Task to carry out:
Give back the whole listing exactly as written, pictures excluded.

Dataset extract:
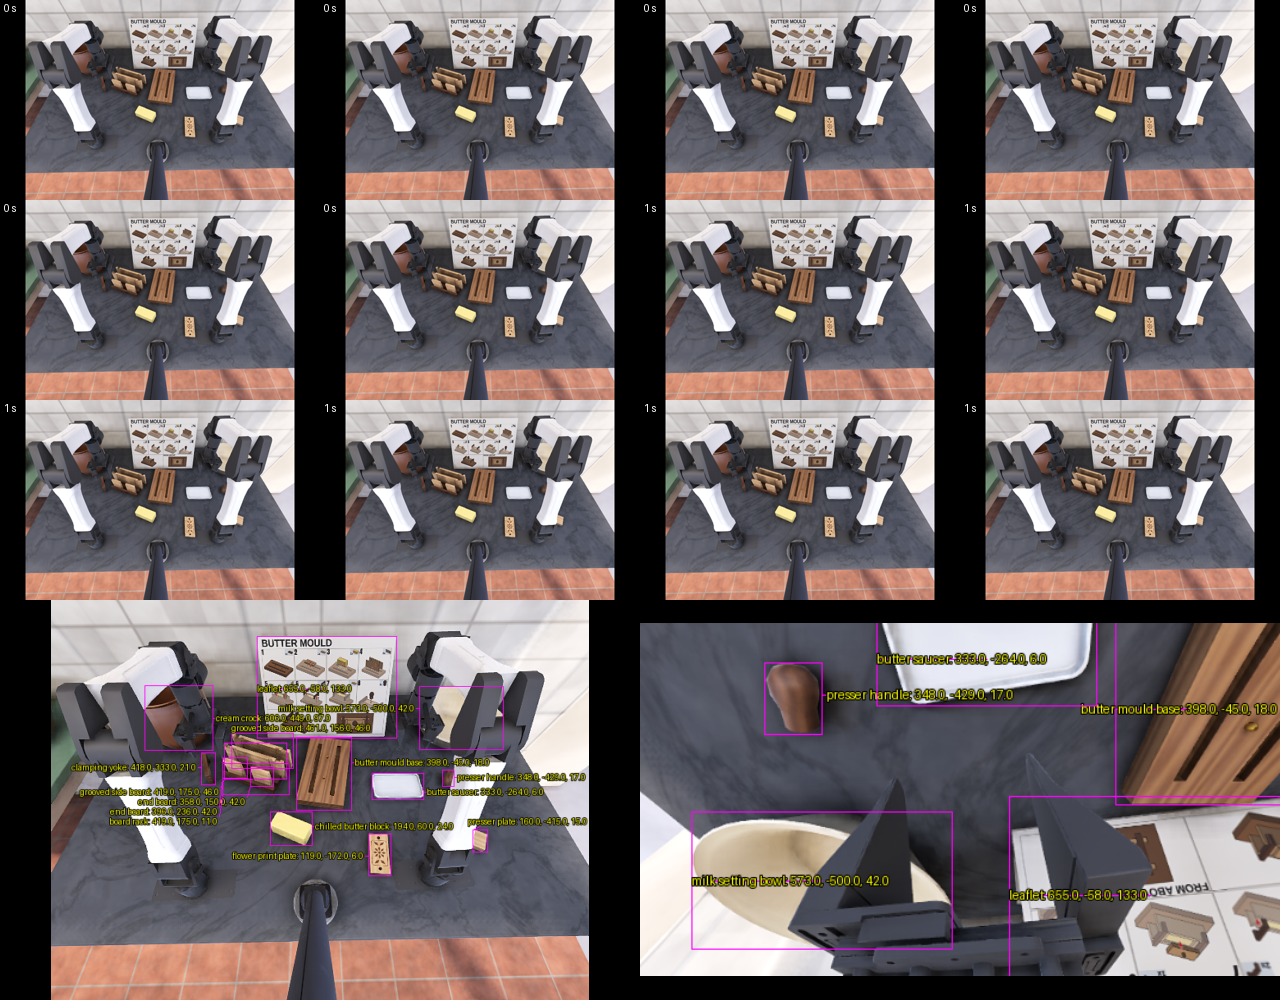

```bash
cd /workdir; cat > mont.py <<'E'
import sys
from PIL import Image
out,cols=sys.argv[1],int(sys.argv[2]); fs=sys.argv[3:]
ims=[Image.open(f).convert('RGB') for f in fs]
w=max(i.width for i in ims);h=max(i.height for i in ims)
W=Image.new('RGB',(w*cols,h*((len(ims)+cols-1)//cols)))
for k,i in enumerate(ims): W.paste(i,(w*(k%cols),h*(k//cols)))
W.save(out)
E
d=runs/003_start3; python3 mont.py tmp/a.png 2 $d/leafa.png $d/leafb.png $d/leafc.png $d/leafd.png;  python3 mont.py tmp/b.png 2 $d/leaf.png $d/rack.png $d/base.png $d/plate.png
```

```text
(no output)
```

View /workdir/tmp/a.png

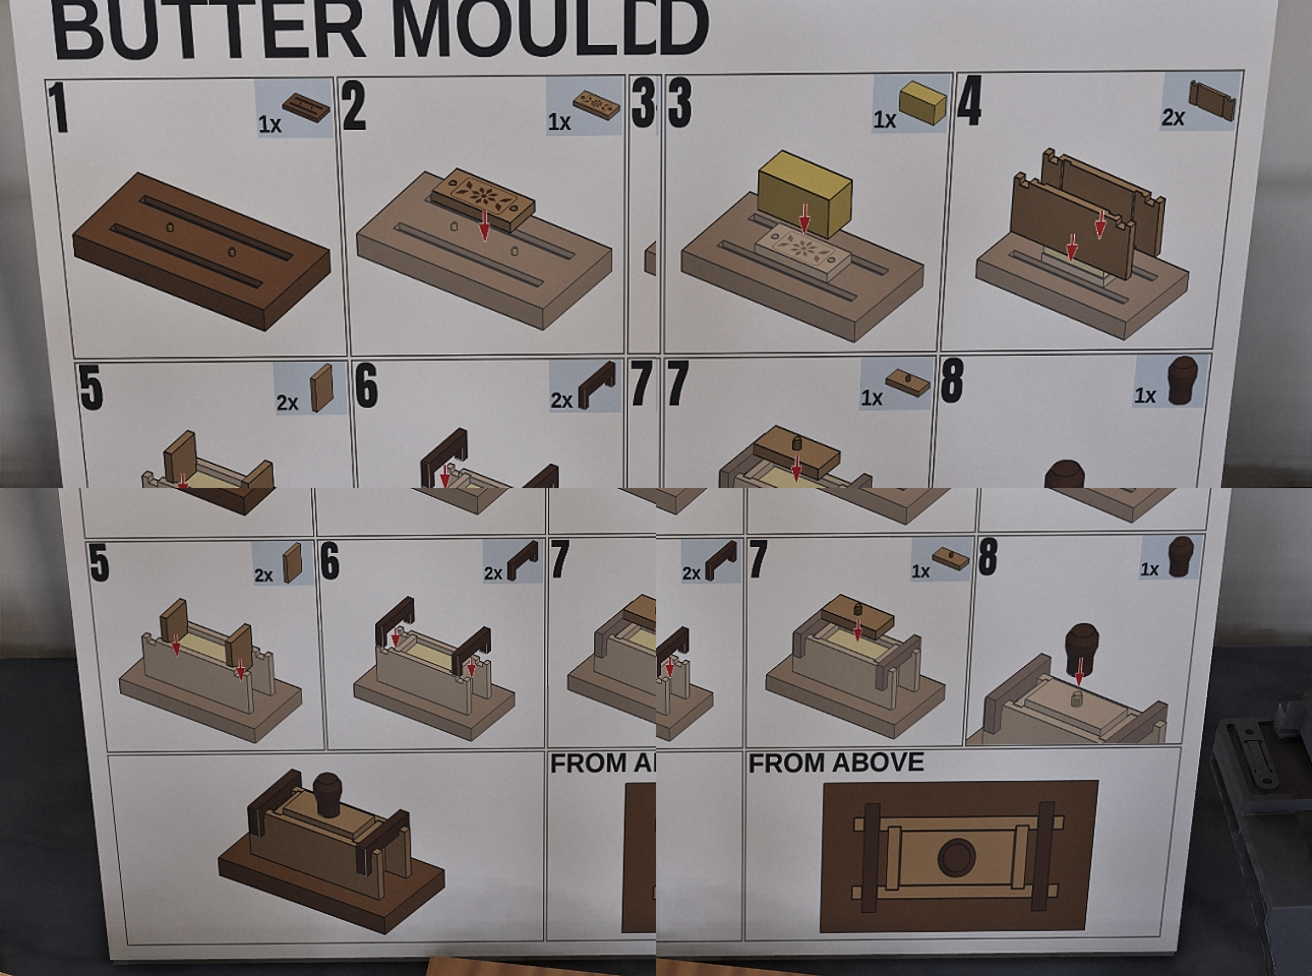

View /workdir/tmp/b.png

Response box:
```bash
cd /workdir; cat > mont.py <<'E'
import sys
from PIL import Image
out,cols=sys.argv[1],int(sys.argv[2]); fs=sys.argv[3:]
ims=[Image.open(f).convert('RGB') for f in fs]
w=max(i.width for i in ims);h=max(i.height for i in ims)
W=Image.new('RGB',(w*cols,h*((len(ims)+cols-1)//cols)))
for k,i in enumerate(ims): W.paste(i,(w*(k%cols),h*(k//cols)))
W.save(out)
E
d=runs/003_start3; python3 mont.py tmp/a.png 2 $d/leafa.png $d/leafb.png $d/leafc.png $d/leafd.png;  python3 mont.py tmp/b.png 2 $d/leaf.png $d/rack.png $d/base.png $d/plate.png
```

```text
(no output)
```

View /workdir/tmp/a.png


View /workdir/tmp/b.png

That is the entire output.